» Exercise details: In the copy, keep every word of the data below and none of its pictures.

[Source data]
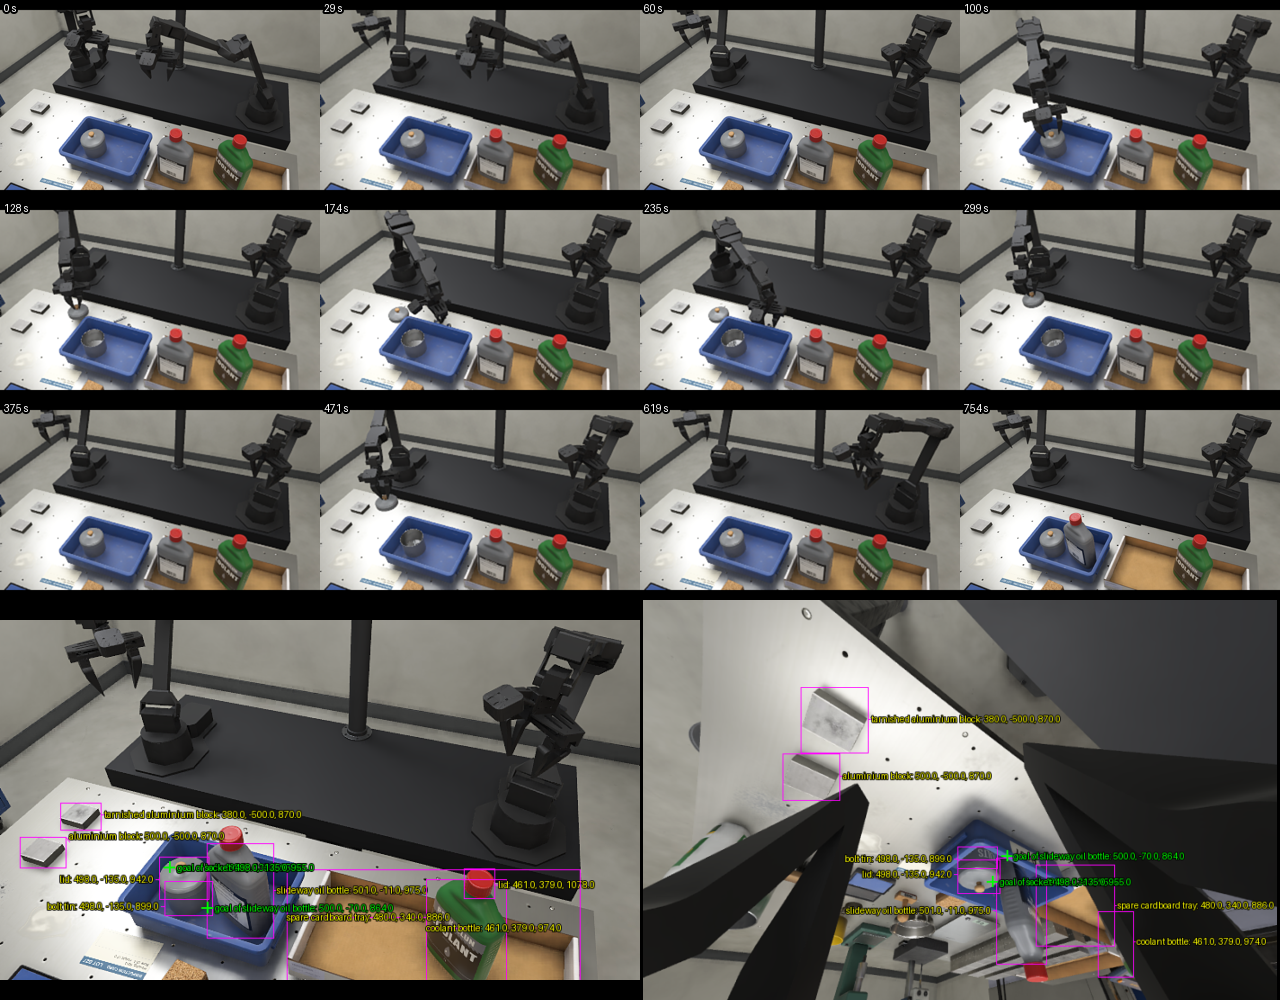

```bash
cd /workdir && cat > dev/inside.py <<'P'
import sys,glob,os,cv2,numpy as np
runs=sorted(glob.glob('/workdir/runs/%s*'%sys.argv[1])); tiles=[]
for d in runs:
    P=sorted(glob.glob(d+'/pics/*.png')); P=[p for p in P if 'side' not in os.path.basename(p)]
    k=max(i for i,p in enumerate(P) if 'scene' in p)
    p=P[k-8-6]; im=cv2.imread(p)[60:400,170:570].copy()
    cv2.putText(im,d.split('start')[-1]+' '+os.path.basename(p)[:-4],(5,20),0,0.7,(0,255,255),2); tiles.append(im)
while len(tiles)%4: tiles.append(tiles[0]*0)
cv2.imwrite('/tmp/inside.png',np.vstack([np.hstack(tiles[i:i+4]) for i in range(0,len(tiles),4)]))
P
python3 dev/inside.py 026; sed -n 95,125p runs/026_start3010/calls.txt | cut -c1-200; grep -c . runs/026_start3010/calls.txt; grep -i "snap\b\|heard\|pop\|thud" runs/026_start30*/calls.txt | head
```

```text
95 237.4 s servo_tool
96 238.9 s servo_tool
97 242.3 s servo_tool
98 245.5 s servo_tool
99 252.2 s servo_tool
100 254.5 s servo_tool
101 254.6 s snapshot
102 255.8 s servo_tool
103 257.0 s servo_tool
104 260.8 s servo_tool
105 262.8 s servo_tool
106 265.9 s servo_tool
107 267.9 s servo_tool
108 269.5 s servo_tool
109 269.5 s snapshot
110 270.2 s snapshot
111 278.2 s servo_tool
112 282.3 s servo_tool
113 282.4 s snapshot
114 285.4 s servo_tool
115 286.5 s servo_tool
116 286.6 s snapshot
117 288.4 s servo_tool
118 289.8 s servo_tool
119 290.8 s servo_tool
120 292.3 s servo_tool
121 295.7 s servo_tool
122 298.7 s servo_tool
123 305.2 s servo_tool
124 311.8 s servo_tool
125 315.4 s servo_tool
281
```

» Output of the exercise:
```bash
cd /workdir && cat > dev/inside.py <<'P'
import sys,glob,os,cv2,numpy as np
runs=sorted(glob.glob('/workdir/runs/%s*'%sys.argv[1])); tiles=[]
for d in runs:
    P=sorted(glob.glob(d+'/pics/*.png')); P=[p for p in P if 'side' not in os.path.basename(p)]
    k=max(i for i,p in enumerate(P) if 'scene' in p)
    p=P[k-8-6]; im=cv2.imread(p)[60:400,170:570].copy()
    cv2.putText(im,d.split('start')[-1]+' '+os.path.basename(p)[:-4],(5,20),0,0.7,(0,255,255),2); tiles.append(im)
while len(tiles)%4: tiles.append(tiles[0]*0)
cv2.imwrite('/tmp/inside.png',np.vstack([np.hstack(tiles[i:i+4]) for i in range(0,len(tiles),4)]))
P
python3 dev/inside.py 026; sed -n 95,125p runs/026_start3010/calls.txt | cut -c1-200; grep -c . runs/026_start3010/calls.txt; grep -i "snap\b\|heard\|pop\|thud" runs/026_start30*/calls.txt | head
```

```text
95 237.4 s servo_tool
96 238.9 s servo_tool
97 242.3 s servo_tool
98 245.5 s servo_tool
99 252.2 s servo_tool
100 254.5 s servo_tool
101 254.6 s snapshot
102 255.8 s servo_tool
103 257.0 s servo_tool
104 260.8 s servo_tool
105 262.8 s servo_tool
106 265.9 s servo_tool
107 267.9 s servo_tool
108 269.5 s servo_tool
109 269.5 s snapshot
110 270.2 s snapshot
111 278.2 s servo_tool
112 282.3 s servo_tool
113 282.4 s snapshot
114 285.4 s servo_tool
115 286.5 s servo_tool
116 286.6 s snapshot
117 288.4 s servo_tool
118 289.8 s servo_tool
119 290.8 s servo_tool
120 292.3 s servo_tool
121 295.7 s servo_tool
122 298.7 s servo_tool
123 305.2 s servo_tool
124 311.8 s servo_tool
125 315.4 s servo_tool
281
```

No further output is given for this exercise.